In a new study, researchers found carbon monoxide detectors may help find simple life forms on other planets.
This finding is different from scientists’ previous assumption that high levels of carbon monoxide in a planet’s atmosphere would signal lifelessness.
The research was led by researchers from the University of California – Riverside.
Previous studies have shown that the buildup of carbon monoxide can be life-threatening.
In the current study, the team built computer models of chemistry in the biosphere and atmosphere in exoplanets.
They found two scenarios in which carbon monoxide could accumulate in the atmospheres when there could be life on the plants.
One scenario showed the ancient version of inhabited Earth.
In the model, the oceans were already high in microbial life, but the atmosphere contained little oxygen and the carbon monoxide level was very high.
This model suggests that the Earth’s past can be used as a guide in the search for life elsewhere in the universe.
The second scenario showed that a planet around red dwarf stars far away from the Sun. If such a planet is inhabited and rich in oxygen, the carbon monoxide levels will be very high.

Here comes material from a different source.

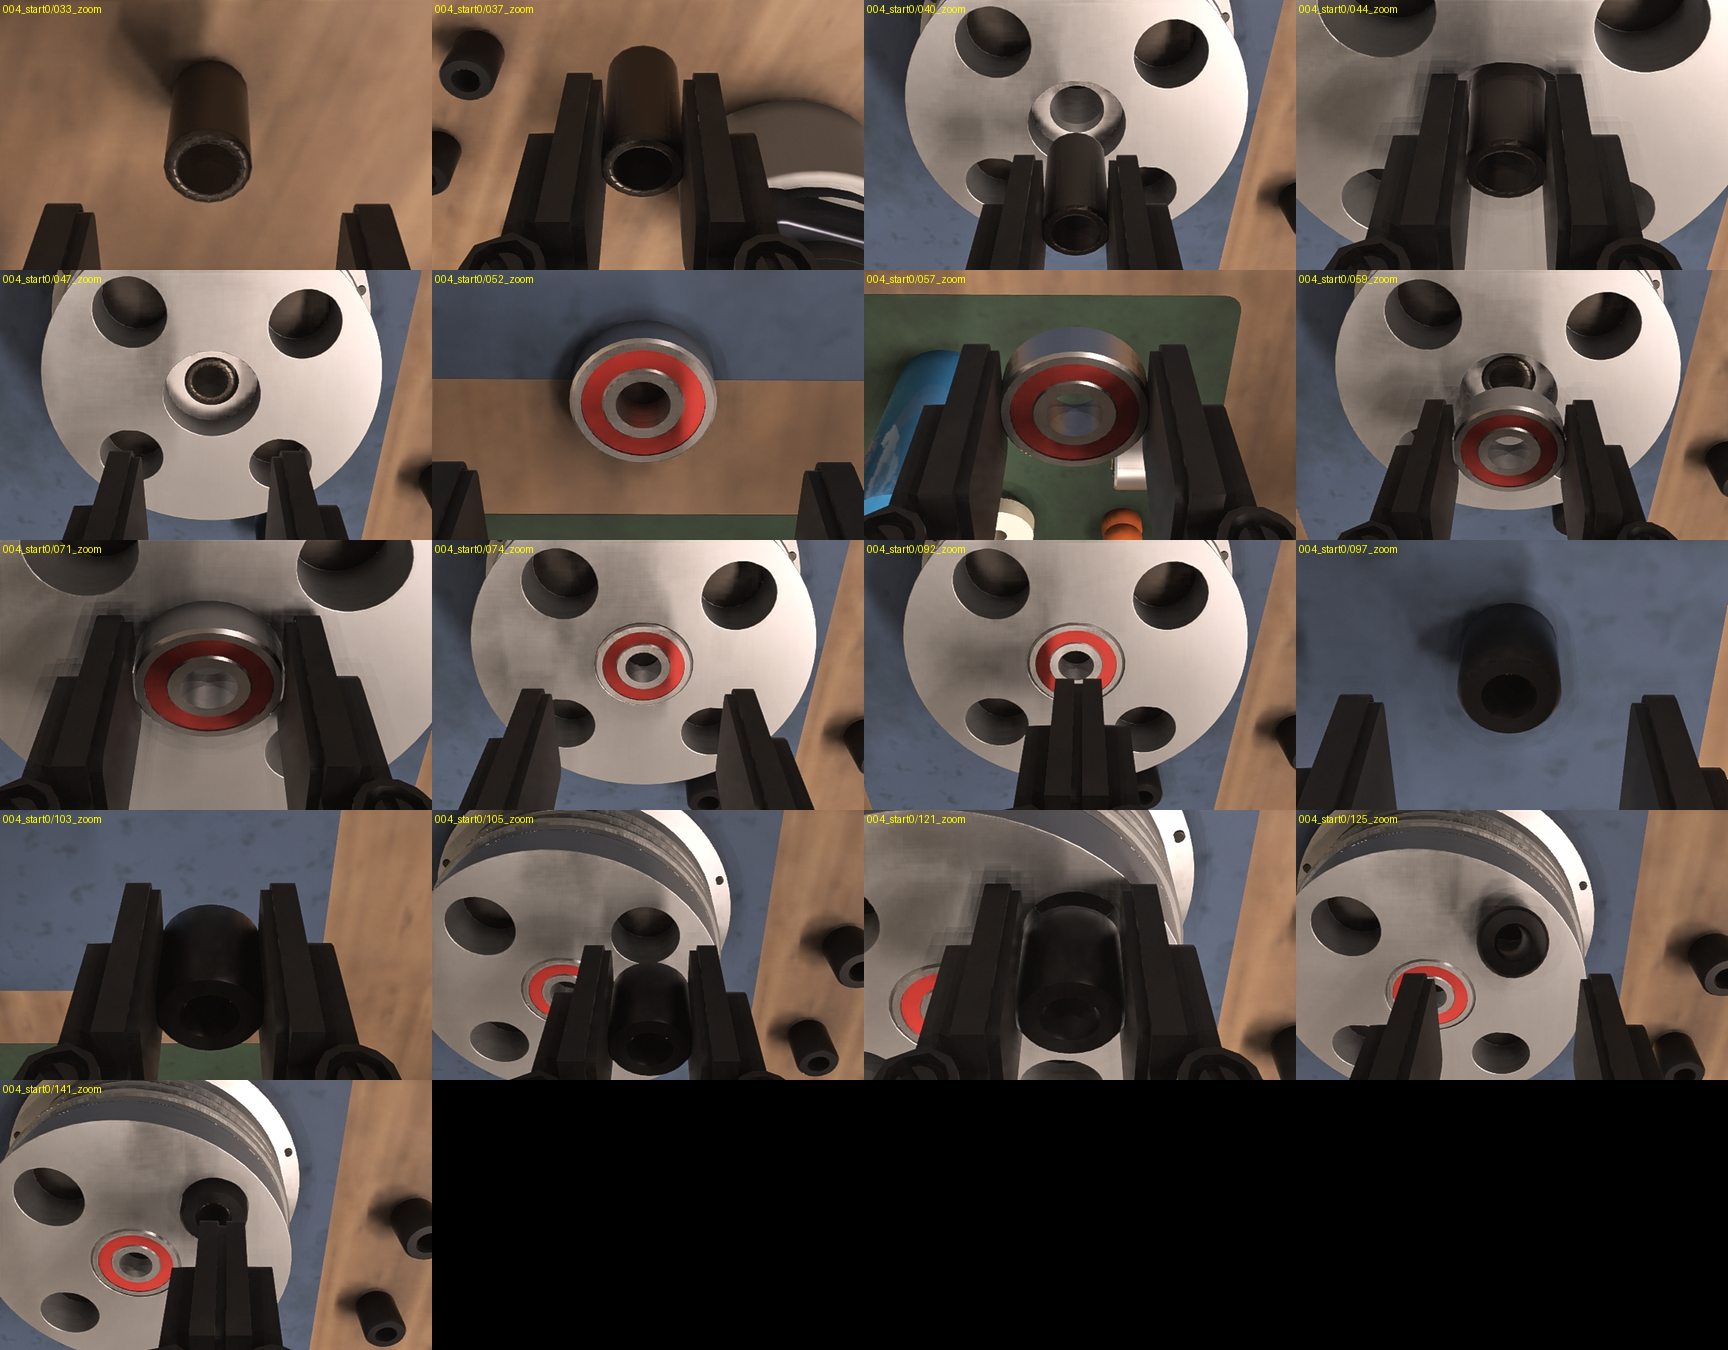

The researchers suggest that when the James Webb Space Telescope is launch in 2021, it may help explore such planets.
The study finding may help prepare for future missions that search for the inhabited world in other places of the universe.
This is the first study focusing on carbon monoxide on Earth-like exoplanets in a systematic way.
The lead author of the study is Edward Schwieterman, a NASA Postdoctoral Program fellow in UCR’s Department of Earth Sciences.
The study is published in The Astrophysical Journal.